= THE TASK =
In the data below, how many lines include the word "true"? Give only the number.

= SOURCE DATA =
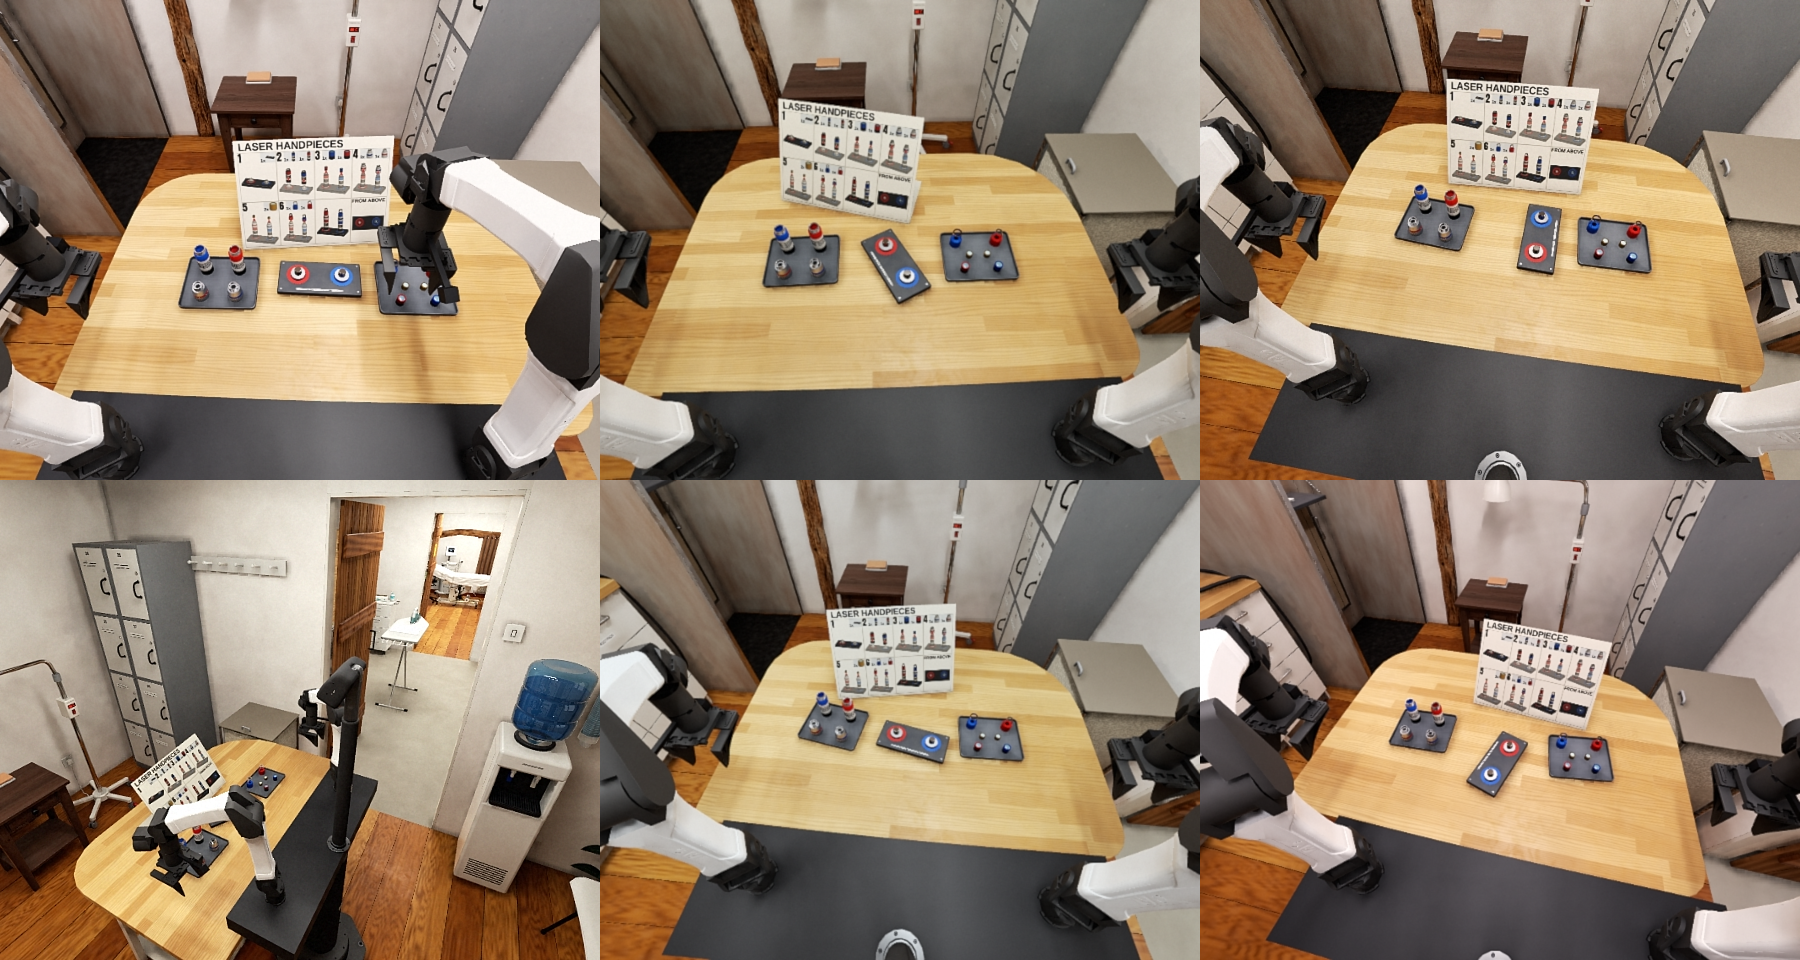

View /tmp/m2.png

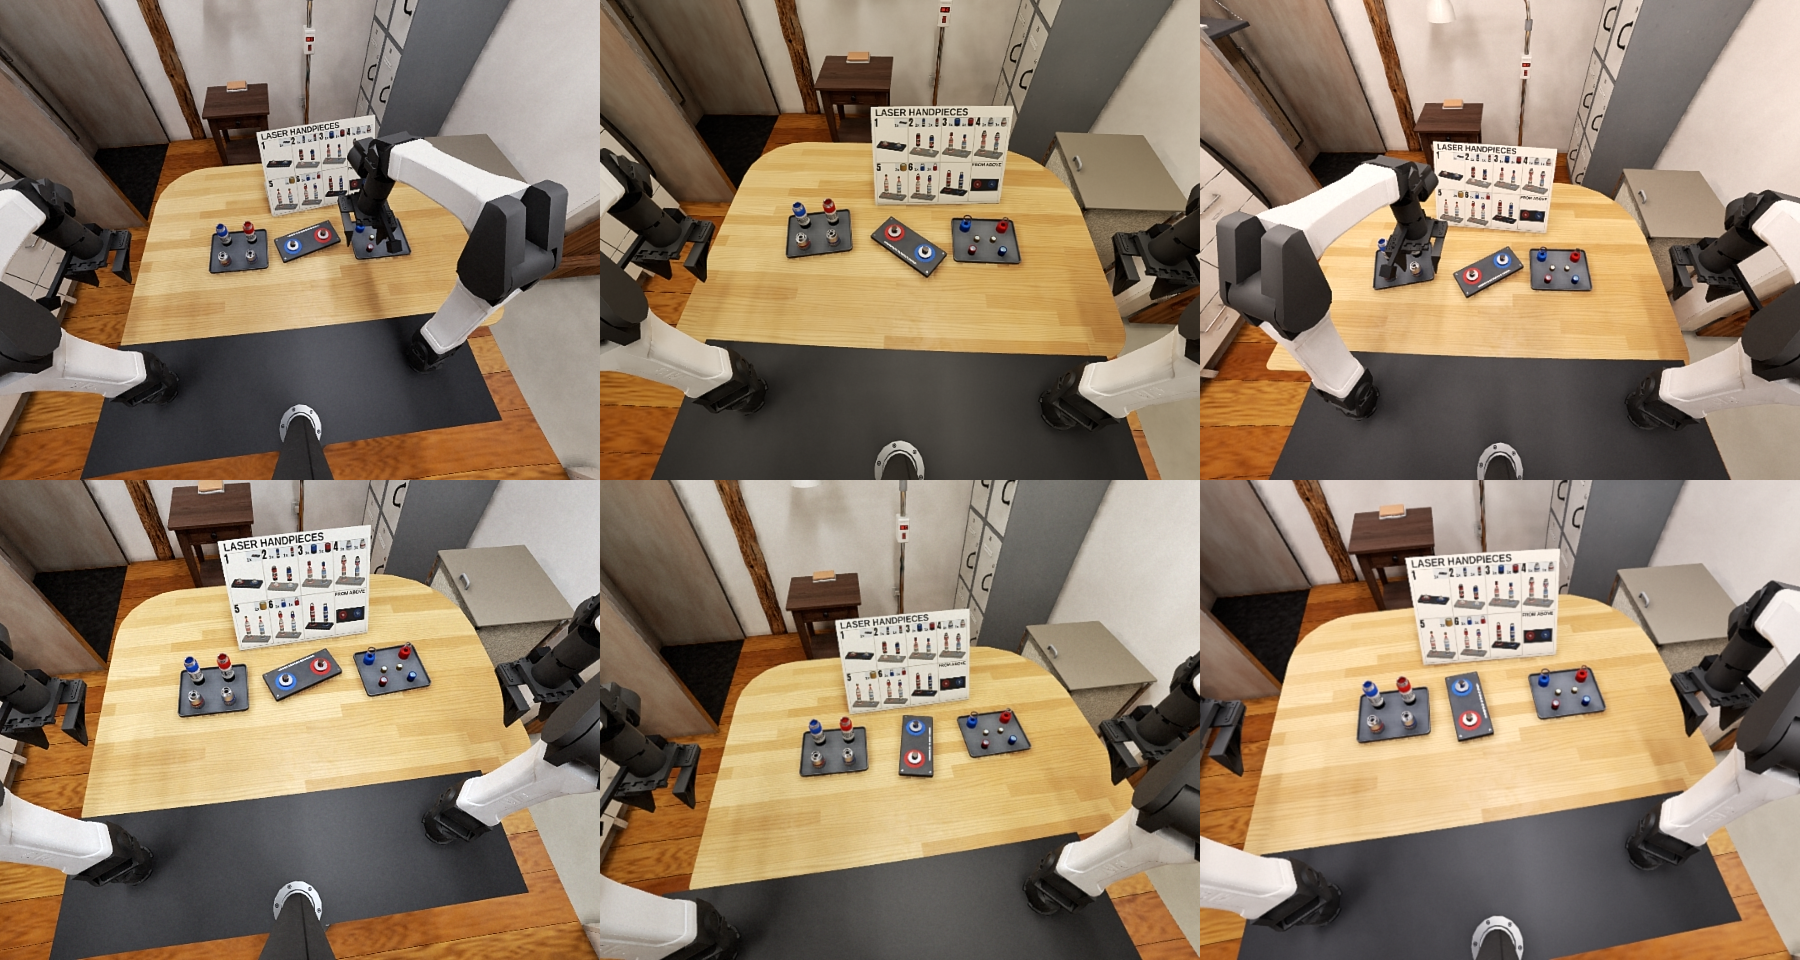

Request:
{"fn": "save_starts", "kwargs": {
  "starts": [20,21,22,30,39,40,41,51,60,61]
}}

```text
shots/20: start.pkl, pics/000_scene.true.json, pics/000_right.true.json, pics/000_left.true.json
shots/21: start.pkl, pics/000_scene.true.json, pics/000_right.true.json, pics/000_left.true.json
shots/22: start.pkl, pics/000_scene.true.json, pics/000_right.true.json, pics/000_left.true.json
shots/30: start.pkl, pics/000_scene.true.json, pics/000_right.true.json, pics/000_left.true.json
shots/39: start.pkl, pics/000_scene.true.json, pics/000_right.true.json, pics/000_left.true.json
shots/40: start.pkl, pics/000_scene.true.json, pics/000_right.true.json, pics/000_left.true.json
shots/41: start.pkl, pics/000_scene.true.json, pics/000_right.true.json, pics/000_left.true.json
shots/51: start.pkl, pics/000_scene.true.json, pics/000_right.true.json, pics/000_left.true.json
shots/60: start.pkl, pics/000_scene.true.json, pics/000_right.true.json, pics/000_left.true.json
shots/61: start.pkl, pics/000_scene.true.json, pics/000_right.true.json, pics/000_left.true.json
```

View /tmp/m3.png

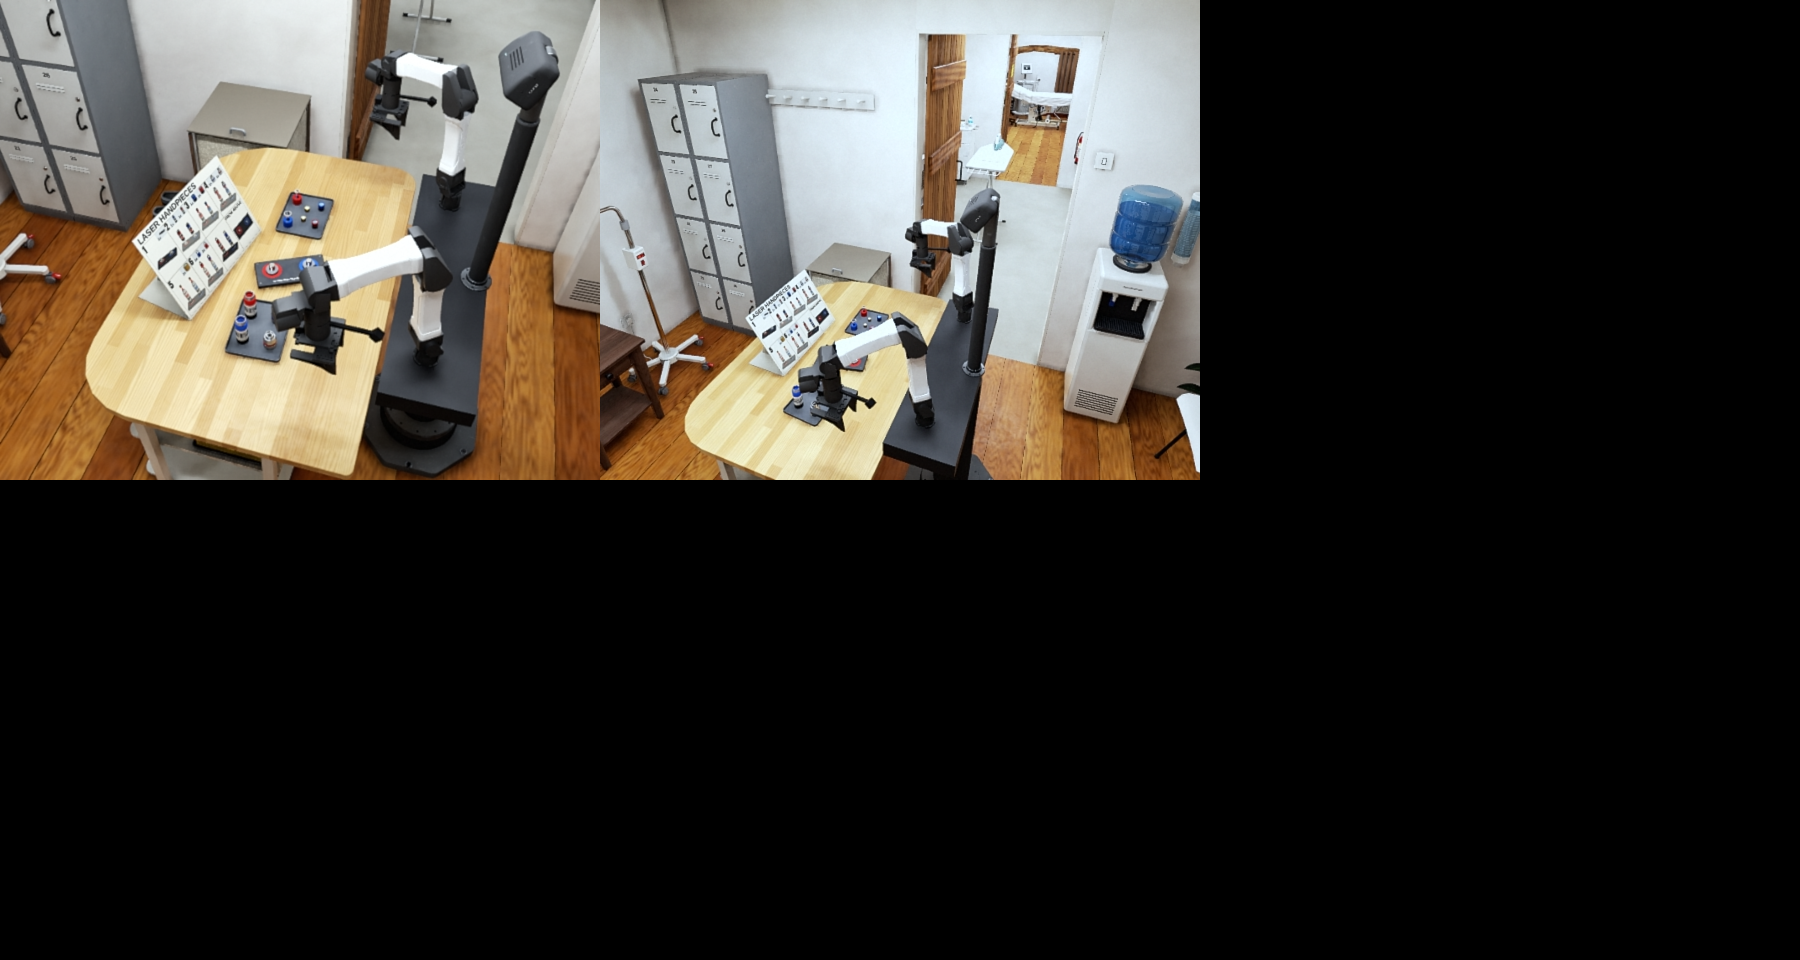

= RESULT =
10